Ojalá solo se tratara de la anécdota local y pastosa del recluso Junqueras. Hace un par de días el Post publicaba con todos los honores un impresionante artículo de un Richard Morgan del que bastaba el titular: «Woody Allen está obsesionado con las adolescentes». Morgan dice que se ha leído todo el archivo del cineasta, depositado en la Universidad de Princeton. E inyecta párrafos como este: «No hay nada criminal en la fijación de un hombre de 82 años con las de 18 y no es tan malo como ‘sacarse el pene de repente’, previo cierre del despacho con un botón escondido. Pero es profunda y anacrónicamente indecente. Además, Allen no parece preocuparse en absoluto de mejorar o cambiar de alguna manera. Vive, piensa y crea como lo hacía en los setenta, hace casi medio siglo». Más allá del diagnóstico de que Allen (que acaba de estrenar, por cierto, una obra maestra) necesita mejorar, la clave del párrafo son estas cuatro palabras: «No es tan malo». Morgan percibe el escalón entre el ser y el hacer, pero no duda de que, aun en menor grado, el ser delinque. De hecho esa es la torva declinación principal de su artículo, que extiende hasta la evaluación artística de Allen: un hombre que es así solo puede producir obras así, así. Morgan pretende refugiarse en el aserto razonable de que la obra es inseparable de la biografía. Y así es; pero para explicarla y no para juzgarla. Sus sacrificados lectores podemos establecer, como hacía ayer nuestro Tadeu, una relación hipotética entre los abusos sexuales que Morgan dice que sufrió y la desgraciada escritura de este artículo. Pero sería intolerable dictaminar que por esos abusos abominables el artículo es abominable y, en consecuencia, ni siquiera hace falta leerlo. En modo alguno: en cuanto a su abominable carácter el artículo se defiende solo.
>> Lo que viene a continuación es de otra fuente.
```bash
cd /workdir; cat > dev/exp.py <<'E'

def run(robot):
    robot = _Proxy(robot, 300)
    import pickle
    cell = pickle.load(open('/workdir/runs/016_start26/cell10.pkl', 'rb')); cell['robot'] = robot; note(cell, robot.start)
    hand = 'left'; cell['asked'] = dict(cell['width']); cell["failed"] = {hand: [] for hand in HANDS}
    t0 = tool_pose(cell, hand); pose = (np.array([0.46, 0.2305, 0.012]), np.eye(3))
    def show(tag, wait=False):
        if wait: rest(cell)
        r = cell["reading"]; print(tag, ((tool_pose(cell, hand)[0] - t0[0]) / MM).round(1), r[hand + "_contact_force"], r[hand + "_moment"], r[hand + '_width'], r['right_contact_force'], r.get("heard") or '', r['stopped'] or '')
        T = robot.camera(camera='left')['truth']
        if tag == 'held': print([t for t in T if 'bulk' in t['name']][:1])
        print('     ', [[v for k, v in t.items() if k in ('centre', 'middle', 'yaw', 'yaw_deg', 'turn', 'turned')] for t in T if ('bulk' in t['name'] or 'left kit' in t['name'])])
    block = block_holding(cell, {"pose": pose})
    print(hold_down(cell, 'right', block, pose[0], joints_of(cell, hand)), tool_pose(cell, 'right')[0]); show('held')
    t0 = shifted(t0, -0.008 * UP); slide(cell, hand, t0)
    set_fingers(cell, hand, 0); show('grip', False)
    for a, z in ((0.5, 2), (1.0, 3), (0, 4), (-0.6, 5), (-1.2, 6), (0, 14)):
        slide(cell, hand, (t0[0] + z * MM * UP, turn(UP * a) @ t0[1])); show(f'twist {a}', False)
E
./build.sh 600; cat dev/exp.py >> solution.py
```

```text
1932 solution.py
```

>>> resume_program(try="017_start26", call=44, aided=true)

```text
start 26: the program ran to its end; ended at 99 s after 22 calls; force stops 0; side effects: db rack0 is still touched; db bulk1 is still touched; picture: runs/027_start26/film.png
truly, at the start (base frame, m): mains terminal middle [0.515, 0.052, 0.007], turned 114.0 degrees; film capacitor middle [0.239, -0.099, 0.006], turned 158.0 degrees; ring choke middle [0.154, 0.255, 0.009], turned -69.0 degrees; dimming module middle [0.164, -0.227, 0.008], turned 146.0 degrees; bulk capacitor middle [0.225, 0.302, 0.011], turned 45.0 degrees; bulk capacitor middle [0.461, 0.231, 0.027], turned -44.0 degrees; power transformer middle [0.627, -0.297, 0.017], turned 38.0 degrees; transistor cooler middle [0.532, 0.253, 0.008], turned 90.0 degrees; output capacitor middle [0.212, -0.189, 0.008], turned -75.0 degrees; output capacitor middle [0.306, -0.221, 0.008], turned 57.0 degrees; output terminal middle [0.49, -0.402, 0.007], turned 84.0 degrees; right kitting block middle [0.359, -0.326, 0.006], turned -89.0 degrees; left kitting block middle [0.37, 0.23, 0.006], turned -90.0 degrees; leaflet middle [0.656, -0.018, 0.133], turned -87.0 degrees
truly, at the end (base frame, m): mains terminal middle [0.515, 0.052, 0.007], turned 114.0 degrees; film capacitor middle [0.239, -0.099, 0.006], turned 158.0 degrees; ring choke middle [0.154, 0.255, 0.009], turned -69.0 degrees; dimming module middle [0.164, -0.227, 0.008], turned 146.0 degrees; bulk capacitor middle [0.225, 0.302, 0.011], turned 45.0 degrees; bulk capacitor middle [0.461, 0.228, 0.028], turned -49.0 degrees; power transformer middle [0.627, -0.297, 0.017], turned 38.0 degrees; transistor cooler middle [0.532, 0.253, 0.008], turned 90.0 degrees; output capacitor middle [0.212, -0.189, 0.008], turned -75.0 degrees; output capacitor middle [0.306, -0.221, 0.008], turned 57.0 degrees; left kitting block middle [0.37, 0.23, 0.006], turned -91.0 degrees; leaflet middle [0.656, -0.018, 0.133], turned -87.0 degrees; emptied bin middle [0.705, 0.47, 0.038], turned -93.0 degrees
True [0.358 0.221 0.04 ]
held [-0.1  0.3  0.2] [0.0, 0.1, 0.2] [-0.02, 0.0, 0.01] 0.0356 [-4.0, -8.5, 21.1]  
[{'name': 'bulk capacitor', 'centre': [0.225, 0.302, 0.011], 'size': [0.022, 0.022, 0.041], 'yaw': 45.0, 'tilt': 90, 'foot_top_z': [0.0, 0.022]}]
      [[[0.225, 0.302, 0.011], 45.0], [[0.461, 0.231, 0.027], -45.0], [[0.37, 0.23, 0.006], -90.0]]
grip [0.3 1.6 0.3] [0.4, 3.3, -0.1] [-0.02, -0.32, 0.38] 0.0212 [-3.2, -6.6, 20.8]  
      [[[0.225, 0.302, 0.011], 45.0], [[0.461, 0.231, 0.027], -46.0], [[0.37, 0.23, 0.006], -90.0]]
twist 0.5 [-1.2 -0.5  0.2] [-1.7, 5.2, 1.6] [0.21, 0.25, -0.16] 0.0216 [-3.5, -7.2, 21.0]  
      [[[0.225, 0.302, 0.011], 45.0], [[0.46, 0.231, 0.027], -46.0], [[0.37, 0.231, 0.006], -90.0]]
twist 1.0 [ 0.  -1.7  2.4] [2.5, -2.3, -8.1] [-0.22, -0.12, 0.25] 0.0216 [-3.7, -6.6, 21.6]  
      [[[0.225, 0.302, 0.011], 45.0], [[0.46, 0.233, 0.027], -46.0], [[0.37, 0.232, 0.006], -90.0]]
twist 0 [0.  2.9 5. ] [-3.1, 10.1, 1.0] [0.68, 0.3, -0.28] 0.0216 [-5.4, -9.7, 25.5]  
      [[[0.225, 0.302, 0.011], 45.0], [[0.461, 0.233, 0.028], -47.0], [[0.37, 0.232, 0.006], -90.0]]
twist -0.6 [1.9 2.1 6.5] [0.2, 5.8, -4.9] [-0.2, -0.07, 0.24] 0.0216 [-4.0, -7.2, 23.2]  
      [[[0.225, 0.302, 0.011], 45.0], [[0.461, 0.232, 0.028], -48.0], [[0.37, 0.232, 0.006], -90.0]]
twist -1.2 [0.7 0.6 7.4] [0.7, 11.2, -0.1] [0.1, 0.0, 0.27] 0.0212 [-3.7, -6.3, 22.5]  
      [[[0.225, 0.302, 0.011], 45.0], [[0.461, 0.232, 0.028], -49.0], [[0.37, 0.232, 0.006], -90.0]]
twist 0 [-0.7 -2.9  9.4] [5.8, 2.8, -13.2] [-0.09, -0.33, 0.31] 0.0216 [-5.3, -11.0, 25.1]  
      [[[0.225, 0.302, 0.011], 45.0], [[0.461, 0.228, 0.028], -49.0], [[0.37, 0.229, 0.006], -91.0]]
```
El repudio ontológico de Allen tiene, por lo demás, una extensión palmaria. Hace tres años, Christian Rudder publicó un documentado artículo en el Guardian sobre el carácter corriente, y hasta vulgar, de los archivos de Allen. Rudder tenía una autoridad indiscutible para hacerlo, porque fue uno de los fundadores de OkCupid, web de citas. Su análisis no estaba basado en encuestas sino, decía, «en millones de preferencias demostradas por usuarios» de una edad entre 20 y 50 años. Sobre lo que ahora nos interesa sacaba dos conclusiones irrevocables. Una es que las mujeres, tuvieran la edad que tuvieran, buscaban hombres más o menos de su edad. La segunda es que la mujer de más edad que buscaban los hombres de cualquier edad tenía 24 años. Solo un/a estúpido/a puede observar en estas preferencias una superioridad moral femenina. Pero tal estupidez y la estupidez asociada, de Junqueras a Morgan, es la que trata de hacerse con el gobierno del mundo. Y ello a pesar de que la matanza esencial del que aún es nuestro tiempo destruyó a seis millones de hombres no por lo que hicieron sino por lo que fueron.